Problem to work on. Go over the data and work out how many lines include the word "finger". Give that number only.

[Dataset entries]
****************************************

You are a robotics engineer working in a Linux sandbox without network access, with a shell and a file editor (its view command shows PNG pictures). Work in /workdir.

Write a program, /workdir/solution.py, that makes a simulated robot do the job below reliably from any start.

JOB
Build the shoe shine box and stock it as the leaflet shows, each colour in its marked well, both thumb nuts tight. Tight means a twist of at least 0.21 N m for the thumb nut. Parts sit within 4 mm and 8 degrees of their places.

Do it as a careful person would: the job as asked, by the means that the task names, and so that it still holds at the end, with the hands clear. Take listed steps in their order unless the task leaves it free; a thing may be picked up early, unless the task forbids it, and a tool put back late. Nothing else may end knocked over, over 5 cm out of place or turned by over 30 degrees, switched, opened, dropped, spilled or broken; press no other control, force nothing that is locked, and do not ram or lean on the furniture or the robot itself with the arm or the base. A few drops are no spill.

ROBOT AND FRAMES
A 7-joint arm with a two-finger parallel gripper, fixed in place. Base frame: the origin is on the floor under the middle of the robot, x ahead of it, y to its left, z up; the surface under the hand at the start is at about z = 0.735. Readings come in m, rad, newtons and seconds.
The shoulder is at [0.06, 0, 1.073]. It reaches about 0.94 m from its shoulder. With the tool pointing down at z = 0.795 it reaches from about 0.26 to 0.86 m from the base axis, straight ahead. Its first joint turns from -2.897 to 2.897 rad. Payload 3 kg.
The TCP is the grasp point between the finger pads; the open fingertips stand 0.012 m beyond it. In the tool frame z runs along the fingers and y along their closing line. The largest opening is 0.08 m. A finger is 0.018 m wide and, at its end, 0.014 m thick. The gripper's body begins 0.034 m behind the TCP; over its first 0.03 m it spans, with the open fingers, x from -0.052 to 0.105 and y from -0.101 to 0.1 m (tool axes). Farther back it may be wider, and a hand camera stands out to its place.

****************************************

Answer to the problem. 2